Mardi 12 septembre

Résumons.
Je suis remplaçant (TZR, pour parler acronymes de l’Éducation Nationale).
Pour la première fois dans en lycée (si l’on excepte une brève incursion il y a deux ans).
Au service partagé entre deux établissements.
Systématiquement affecté dans des salles différentes.
On ne va pas mentir, ce ne sont pas des situations d’enseignement éminemment confortables. On m’a rarement autant appelé “Excuse-moi comment tu t’appelles ?”
Pourtant, cette situation ne me déplaît pas. Alors que d’habitude, je suis le mec qui a besoin de s’investir dans mille projets, de s’inscrire au conseil d’administration, au conseil de vie lycéenne, de participer à collégiens / lycéens / grands-parents au cinéma, cette année, ça n’est tout simplement pas possible. Quand on ballote d’un établissement à l’autre, et que l’on retente un concours, il faut accepter que cette fois, on ne sera pas une sorte de mascotte poilue de la salle des profs.

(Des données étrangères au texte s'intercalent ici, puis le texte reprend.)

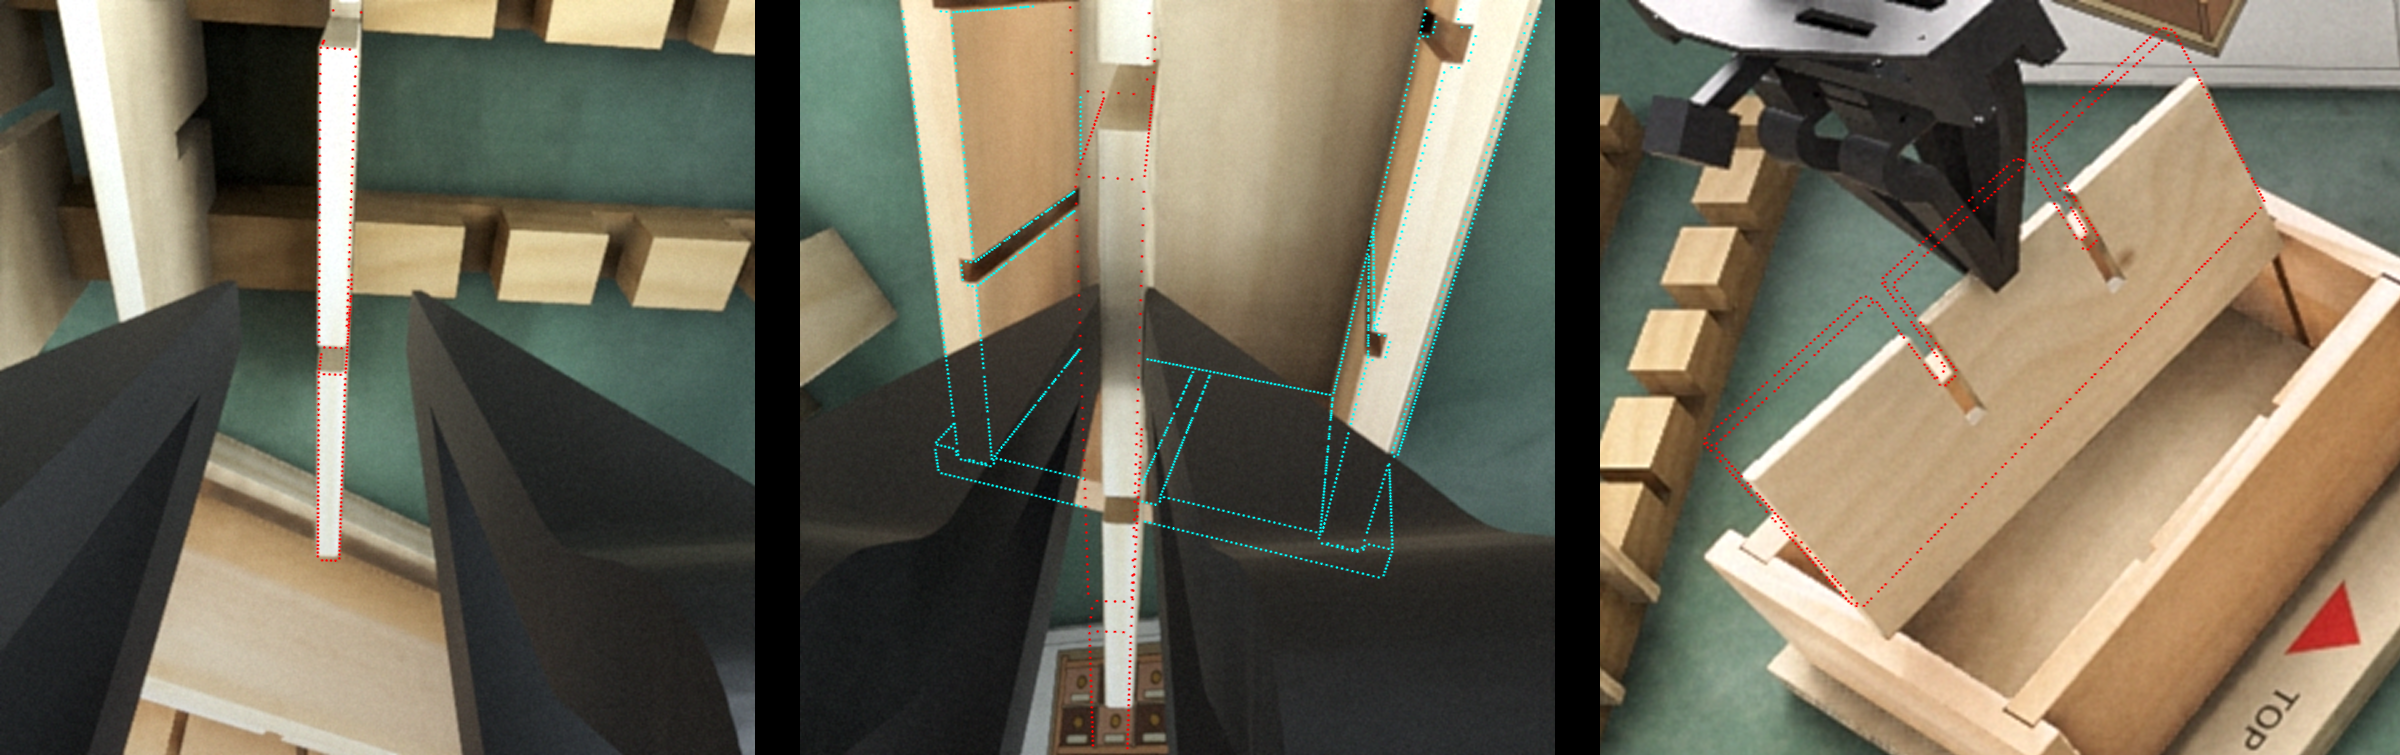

Arriver quelques minutes avant la sonnerie plutôt que trois quart d’heures. Pour retrouver, finalement, celles et ceux qui m’ancrent. Les élèves. Avec qui, petit à petit, se construit la patiente géographie de notre territoire commun. Ils commencent à sourire à certaines de mes maladresses, me dévoilent ce qu’ils apprécient dans le cours : les figures de styles un poil exotiques – vive l’épanorthose – les travaux de groupe, les anecdotes croustillantes sur la création d’un bouquin. Doucement, les questions commencent à affluer, les voix s’attarder à la récréation. “Vous avez déjà lu La ferme des animaux ? J’ai détesté ! À la place, je lisais Bonjour Tristesse !”
Et leurs visages, leurs voix, leurs noms s’inscrivent dans mon esprit.
Ça c’est solide.
Ça c’est stable.
Ces grandes silhouettes, qui m’impressionnent encore, me rassurent également. Cette année les murs sont mouvants. Alors on fixe sa boussole sur les regards.